Con este relato, llegamos al final de la lectura de "Cuentos de la Selva". En ellos,
pudimos observar la estrecha relación que tenía su autor, Horacio Quiroga, con
la selva misionera. Conocimos además, su casa en San Ignacio, la relación con
su familia, su vida marcada por las tragedias y su muerte.
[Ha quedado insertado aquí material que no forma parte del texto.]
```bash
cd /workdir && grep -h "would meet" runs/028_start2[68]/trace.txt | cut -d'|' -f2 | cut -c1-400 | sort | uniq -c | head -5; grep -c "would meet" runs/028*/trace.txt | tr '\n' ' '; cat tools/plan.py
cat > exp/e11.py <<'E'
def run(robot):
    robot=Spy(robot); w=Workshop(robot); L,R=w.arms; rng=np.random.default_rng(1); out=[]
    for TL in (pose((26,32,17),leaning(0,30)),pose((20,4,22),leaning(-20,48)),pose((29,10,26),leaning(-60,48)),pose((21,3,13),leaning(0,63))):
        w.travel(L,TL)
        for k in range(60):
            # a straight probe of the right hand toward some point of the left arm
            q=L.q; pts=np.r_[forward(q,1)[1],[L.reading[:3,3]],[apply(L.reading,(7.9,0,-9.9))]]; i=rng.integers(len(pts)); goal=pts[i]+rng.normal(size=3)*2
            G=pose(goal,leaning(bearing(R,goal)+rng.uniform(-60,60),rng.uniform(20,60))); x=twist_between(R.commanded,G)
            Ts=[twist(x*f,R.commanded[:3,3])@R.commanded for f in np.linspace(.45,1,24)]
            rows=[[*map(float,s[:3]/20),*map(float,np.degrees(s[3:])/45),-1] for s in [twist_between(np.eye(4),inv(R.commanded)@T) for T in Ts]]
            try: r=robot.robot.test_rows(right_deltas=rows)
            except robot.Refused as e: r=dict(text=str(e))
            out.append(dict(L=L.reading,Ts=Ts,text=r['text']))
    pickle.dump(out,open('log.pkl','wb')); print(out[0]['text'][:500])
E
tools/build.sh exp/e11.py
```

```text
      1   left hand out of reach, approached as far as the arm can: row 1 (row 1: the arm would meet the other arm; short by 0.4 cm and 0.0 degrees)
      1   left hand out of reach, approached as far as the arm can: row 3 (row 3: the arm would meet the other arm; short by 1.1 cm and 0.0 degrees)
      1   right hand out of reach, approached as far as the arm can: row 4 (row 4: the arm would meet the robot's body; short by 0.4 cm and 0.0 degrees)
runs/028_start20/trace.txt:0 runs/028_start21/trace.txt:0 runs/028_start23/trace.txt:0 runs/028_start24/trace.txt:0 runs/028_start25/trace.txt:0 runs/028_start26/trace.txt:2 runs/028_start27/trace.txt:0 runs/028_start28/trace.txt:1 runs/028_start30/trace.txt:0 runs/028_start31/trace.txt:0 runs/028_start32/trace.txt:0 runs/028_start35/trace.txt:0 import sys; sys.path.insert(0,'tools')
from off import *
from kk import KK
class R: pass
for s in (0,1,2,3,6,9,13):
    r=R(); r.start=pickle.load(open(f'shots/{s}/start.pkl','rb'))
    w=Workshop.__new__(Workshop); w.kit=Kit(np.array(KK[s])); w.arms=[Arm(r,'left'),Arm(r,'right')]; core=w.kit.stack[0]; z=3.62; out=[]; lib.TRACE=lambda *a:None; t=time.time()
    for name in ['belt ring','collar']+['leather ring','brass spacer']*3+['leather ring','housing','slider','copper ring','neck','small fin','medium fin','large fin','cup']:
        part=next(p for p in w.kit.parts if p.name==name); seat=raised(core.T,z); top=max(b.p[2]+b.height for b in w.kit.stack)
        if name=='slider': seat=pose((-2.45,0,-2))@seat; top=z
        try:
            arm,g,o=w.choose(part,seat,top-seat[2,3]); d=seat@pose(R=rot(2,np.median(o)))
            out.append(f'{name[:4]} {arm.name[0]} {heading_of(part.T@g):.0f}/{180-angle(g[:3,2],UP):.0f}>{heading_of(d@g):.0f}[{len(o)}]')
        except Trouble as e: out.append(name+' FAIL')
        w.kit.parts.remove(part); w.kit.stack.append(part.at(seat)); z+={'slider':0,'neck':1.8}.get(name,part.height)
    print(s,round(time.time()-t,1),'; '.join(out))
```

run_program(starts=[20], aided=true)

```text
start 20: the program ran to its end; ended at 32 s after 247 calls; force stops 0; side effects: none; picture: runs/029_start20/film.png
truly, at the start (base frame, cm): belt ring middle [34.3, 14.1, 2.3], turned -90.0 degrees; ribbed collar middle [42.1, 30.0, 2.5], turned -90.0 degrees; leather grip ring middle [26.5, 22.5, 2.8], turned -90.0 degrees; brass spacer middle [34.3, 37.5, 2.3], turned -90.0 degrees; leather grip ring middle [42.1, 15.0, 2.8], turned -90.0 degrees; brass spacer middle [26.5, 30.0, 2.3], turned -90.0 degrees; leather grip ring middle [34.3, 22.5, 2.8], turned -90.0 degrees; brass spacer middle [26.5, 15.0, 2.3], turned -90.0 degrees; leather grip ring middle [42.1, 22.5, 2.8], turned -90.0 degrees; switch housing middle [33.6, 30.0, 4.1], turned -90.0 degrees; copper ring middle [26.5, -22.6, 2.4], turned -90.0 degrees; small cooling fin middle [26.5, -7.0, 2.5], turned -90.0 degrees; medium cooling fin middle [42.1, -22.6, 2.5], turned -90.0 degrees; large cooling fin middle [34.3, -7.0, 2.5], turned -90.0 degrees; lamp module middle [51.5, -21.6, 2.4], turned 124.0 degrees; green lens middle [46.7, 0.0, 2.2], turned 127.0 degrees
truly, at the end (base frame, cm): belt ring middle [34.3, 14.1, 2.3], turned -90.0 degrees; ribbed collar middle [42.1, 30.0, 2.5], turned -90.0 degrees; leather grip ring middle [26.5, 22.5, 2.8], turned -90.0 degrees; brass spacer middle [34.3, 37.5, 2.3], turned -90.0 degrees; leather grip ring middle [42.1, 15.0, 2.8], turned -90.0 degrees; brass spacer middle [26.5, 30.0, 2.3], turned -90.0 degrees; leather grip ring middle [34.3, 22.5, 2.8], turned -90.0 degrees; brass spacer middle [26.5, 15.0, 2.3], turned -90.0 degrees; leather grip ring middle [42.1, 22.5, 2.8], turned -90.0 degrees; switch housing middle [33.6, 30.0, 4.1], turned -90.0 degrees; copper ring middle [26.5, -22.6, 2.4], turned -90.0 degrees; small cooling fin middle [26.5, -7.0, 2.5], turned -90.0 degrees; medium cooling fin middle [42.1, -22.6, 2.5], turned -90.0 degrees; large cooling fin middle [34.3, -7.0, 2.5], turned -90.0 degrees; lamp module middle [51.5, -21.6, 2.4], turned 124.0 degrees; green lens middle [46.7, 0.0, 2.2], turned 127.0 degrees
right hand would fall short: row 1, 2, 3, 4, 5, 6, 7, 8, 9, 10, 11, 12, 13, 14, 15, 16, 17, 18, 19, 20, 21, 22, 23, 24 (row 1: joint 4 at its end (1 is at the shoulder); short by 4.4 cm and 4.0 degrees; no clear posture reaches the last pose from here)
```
Comentamos acerca de la historia "EL paso del
Yabebirí" (que significa río de las "rayas" en guaraní)
EL PASO DEL YABEBIRÍ
(Cuentos de la selva, 1918)
En el río
Yabebirí, que está en Misiones, hay muchas rayas, porque «Yabebirí» quiere
decir precisamente «Río-de-las-rayas». Hay tantas, que a veces es peligroso
meter un solo pie en el agua. Yo conocí un hombre a quien lo picó una raya en
el talón y que tuvo que caminar rengueando media legua para llegar a su casa:
el hombre iba llorando y cayéndose de dolor. Es uno de los dolores más fuertes
que se puede sentir.
Como en el
Yabebirí hay también muchos otros peces, algunos hombres van a cazarlos con
bombas de dinamita. Tiran una bomba al río, matando millones de peces. Todos
los peces que están cerca mueren, aunque sean grandes como una casa. Y mueren
también todos los chiquitos, que no sirven para nada.
Ahora bien:
una vez un hombre fue a vivir allá, y no quiso que tiraran bombas de dinamita,
porque tenía lastima de los pececitos. Él no se oponía a que pescaran en el río
para comer; pero no quería que mataran inútilmente a millones de pececitos. Los
hombres que tiraban bombas se enojaron al principio, pero como el hombre tenía
un carácter serio, aunque era muy bueno, los otros se fueron a cazar a otra
parte, y todos los peces quedaron muy contentos. Tan contentos y agradecidos
estaban a su amigo que había salvado a los pececitos, que lo conocían apenas se
acercaba a la orilla Y cuando él andaba por la costa fumando, las rayas lo
seguían arrastrándose por el barro, muy contentas de acompañar a su amigo. Él
no sabía nada, y vivía feliz en aquel lugar.
Y sucedió que
una vez, una tarde, un zorro llegó corriendo hasta el Yabebirí, y metió las
patas en el agua, gritando:
—¡Eh, rayas!
¡Ligero! Ahí viene el amigo de ustedes, herido.
Las rayas,
que lo oyeron, corrieron ansiosas a la orilla. Y le preguntaron al zorro:
—¿Qué pasa?
¿Dónde está el hombre?
—¡Ahí viene!
—gritó el zorro de nuevo—. ¡Ha peleado con un tigre! ¡El tigre viene corriendo!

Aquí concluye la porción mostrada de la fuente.